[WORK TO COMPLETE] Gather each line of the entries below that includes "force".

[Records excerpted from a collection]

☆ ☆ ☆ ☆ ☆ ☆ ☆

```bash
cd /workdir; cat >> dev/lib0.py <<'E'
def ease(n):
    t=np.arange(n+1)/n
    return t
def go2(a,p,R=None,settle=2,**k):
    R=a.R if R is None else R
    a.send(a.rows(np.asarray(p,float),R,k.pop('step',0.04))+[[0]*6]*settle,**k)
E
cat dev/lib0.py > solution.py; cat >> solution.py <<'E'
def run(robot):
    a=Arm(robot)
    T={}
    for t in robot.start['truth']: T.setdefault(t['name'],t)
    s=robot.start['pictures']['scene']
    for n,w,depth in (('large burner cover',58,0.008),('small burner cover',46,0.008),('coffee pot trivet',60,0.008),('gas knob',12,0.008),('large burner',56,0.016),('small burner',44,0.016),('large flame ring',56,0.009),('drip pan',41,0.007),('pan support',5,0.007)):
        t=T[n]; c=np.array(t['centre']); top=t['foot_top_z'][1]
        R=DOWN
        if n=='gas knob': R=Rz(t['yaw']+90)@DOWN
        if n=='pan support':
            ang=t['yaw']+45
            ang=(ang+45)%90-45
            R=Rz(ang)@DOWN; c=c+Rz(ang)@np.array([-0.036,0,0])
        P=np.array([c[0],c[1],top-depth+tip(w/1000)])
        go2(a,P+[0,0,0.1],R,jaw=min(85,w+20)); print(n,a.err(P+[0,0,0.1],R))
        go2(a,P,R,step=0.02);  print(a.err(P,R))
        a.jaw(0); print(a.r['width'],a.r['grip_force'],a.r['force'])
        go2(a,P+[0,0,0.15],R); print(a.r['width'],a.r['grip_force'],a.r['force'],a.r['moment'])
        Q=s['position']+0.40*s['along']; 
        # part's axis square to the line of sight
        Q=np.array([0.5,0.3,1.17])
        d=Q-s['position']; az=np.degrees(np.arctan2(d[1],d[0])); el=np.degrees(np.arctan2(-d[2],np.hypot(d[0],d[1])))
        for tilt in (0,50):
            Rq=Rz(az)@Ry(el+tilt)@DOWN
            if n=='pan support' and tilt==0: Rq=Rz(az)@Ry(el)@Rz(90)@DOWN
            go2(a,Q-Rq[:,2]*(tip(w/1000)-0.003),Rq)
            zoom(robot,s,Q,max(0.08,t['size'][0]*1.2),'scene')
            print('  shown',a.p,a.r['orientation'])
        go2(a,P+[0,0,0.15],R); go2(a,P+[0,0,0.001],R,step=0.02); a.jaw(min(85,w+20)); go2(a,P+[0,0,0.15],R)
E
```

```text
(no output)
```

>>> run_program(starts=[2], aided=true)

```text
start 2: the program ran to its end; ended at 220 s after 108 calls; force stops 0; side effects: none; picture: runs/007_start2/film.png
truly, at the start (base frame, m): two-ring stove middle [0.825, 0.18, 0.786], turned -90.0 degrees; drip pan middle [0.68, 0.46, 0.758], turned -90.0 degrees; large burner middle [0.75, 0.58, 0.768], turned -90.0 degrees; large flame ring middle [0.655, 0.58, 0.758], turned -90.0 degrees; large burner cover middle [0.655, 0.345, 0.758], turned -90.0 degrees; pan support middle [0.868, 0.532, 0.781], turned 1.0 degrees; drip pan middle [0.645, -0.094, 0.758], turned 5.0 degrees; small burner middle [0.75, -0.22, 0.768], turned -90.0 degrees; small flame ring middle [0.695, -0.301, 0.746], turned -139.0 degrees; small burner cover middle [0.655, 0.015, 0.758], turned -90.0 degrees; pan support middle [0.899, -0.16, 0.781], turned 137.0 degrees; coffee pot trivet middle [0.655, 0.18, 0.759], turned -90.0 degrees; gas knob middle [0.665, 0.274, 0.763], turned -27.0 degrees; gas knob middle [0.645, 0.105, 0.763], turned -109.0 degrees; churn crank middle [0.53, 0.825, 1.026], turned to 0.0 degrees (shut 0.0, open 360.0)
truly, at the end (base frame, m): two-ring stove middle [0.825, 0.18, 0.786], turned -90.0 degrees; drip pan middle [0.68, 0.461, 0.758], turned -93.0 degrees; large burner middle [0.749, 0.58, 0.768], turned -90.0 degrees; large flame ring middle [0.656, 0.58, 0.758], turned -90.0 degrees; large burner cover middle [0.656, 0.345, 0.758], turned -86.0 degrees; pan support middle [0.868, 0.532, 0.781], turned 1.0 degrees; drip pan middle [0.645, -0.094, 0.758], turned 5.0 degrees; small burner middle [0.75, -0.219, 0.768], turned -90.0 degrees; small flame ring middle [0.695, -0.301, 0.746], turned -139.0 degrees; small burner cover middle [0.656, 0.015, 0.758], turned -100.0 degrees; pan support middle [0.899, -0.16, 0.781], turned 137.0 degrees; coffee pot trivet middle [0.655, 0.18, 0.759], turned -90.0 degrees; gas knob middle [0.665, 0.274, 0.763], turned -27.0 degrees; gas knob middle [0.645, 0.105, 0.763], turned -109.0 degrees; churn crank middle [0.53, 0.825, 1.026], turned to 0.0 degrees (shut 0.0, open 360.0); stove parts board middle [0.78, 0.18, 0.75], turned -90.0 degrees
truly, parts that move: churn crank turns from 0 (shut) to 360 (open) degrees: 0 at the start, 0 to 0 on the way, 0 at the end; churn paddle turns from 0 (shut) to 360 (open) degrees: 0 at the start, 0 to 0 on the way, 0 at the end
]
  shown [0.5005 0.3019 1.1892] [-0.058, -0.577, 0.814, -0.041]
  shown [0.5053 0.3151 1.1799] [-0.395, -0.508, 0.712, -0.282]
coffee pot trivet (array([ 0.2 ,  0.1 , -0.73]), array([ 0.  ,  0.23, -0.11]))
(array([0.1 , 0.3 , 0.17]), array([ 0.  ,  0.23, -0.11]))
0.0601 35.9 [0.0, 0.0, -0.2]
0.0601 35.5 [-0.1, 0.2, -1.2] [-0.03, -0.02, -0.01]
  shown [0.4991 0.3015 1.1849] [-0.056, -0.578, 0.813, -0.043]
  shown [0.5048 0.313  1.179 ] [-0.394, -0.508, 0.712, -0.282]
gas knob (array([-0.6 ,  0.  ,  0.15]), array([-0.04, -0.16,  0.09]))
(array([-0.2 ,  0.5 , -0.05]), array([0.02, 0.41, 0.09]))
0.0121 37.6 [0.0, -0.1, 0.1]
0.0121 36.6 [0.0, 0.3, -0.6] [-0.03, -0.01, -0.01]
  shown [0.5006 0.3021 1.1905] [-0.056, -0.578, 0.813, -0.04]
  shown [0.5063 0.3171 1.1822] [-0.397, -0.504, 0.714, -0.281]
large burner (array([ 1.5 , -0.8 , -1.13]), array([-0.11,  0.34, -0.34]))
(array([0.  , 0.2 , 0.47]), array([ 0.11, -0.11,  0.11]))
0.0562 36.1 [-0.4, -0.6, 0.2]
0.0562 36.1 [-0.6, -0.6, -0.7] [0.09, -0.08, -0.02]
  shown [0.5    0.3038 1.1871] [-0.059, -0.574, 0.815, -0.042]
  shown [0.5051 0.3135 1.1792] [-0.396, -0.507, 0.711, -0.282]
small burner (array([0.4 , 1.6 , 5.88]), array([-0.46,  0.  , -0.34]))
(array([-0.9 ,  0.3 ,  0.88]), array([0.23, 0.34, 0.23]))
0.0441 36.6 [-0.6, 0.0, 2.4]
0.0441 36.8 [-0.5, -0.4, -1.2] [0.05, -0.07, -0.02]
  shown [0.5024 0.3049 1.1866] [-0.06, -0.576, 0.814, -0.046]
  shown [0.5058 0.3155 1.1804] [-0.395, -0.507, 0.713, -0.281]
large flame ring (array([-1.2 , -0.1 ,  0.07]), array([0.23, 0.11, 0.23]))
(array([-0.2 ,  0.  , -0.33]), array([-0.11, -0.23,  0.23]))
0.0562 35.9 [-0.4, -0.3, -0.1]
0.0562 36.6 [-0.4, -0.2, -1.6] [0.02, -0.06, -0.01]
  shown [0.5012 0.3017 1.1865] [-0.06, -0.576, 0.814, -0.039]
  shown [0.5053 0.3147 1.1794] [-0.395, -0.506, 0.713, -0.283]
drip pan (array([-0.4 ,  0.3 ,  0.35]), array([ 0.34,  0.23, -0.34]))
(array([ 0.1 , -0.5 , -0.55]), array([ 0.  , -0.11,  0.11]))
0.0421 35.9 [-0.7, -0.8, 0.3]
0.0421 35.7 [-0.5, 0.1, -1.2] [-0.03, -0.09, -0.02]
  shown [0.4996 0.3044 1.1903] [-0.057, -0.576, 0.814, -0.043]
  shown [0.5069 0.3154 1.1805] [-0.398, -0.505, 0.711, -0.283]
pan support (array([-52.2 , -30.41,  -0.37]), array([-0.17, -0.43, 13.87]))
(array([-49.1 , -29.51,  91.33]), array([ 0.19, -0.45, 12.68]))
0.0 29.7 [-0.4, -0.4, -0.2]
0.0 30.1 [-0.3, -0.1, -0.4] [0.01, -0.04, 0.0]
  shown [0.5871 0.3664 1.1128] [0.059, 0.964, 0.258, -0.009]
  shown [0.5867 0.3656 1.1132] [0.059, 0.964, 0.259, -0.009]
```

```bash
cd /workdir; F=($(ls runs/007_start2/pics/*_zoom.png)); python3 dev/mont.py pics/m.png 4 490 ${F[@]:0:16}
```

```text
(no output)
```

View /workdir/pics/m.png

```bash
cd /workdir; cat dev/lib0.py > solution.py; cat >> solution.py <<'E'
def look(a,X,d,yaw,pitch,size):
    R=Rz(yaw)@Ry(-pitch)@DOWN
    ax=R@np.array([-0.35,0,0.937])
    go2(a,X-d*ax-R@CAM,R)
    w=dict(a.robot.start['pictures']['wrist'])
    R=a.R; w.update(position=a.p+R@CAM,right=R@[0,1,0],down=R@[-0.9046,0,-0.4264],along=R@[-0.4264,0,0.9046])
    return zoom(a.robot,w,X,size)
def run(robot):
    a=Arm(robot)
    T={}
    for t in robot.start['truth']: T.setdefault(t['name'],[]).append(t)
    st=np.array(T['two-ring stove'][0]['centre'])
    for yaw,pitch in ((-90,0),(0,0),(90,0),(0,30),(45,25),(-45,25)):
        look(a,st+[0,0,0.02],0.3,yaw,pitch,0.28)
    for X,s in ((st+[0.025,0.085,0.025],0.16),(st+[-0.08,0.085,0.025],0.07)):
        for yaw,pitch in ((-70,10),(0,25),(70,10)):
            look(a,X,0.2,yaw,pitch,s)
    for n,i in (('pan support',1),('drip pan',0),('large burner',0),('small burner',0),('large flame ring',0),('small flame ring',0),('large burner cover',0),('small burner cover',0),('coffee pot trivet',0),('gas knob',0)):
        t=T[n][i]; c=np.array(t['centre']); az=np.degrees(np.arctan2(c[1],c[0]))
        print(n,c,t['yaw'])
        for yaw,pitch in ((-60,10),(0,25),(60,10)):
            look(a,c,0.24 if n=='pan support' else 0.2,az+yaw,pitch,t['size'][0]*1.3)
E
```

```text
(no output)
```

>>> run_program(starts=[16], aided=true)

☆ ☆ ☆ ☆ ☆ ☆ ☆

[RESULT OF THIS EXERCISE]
        a.jaw(0); print(a.r['width'],a.r['grip_force'],a.r['force'])
        go2(a,P+[0,0,0.15],R); print(a.r['width'],a.r['grip_force'],a.r['force'],a.r['moment'])
start 2: the program ran to its end; ended at 220 s after 108 calls; force stops 0; side effects: none; picture: runs/007_start2/film.png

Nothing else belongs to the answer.